第3次産業活動指数、鉱工業指数などを使って、経済産業の「今」について考えていきたいと思います。

日本産業の「サービス化」の進展で、対事業所サービスにおいても「非製造業依存」(サービス依存)が進展。

ひと言解説 対事業所サービス 第3次産業活動指数

 サービスの動向を推し量る第3次産業活動指数の一環として、事業所向けに提供されるサービスの系列のうち、主に製造業向けのサービスを集計した「製造業依存型事業所向けサービス」指数と、主に製造業以外向けのサービスを集計した「非製造業依存型事業所向けサービス」指数を作成しています。
 産業連関表を用いて、広義対事業所サービスの内訳系列の産出先を確認し、製造業と非製造業への産出割合を比較します。その割合に応じて、「製造業依存型」と「非製造業依存型」に分類し、各系列を加重平均して、作成しています。
「製造業依存型」には、電気業や各種の卸売業などが含まれており、「非製造業依存型」にはバラエティーに富んだサービスが含まれています。こちらに、一覧表をアップしておりますので、各サービスに含まれる系列をご確認いただけます。

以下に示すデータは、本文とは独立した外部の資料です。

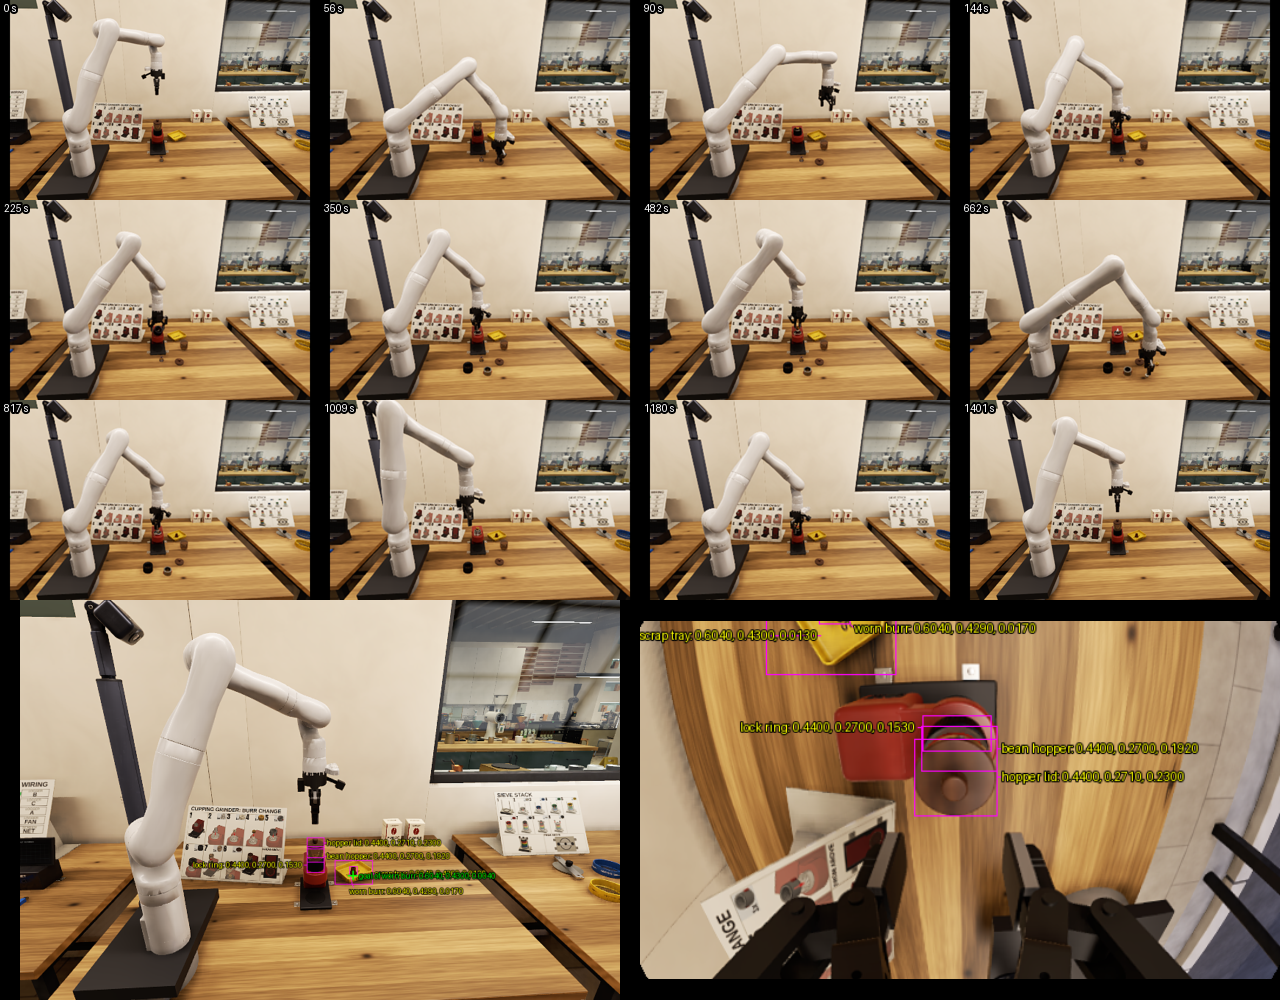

 では、製造業依存型サービス指数と非製造業依存型サービス指数の推移をみてみましょう。
 グラフを一見して分かることは、非製造業依存型サービスの指数が増加基調にある一方で、製造業依存型サービスが減少基調にあることです。2010年以降、東日本大震災や消費税率引き上げ後に低下する時期もありますが、基本的に非製造業依存型サービスの指数はほぼ一貫して指数が上昇しています。
 他方、製造業依存型サービスは、リーマンショック時に、指数値で20以上低下した後、多少の回復はみせますが、2010年から2014年まで傾向的には下落が続いていました。2015年中は横ばい、2016年は少し上向いているように見えます。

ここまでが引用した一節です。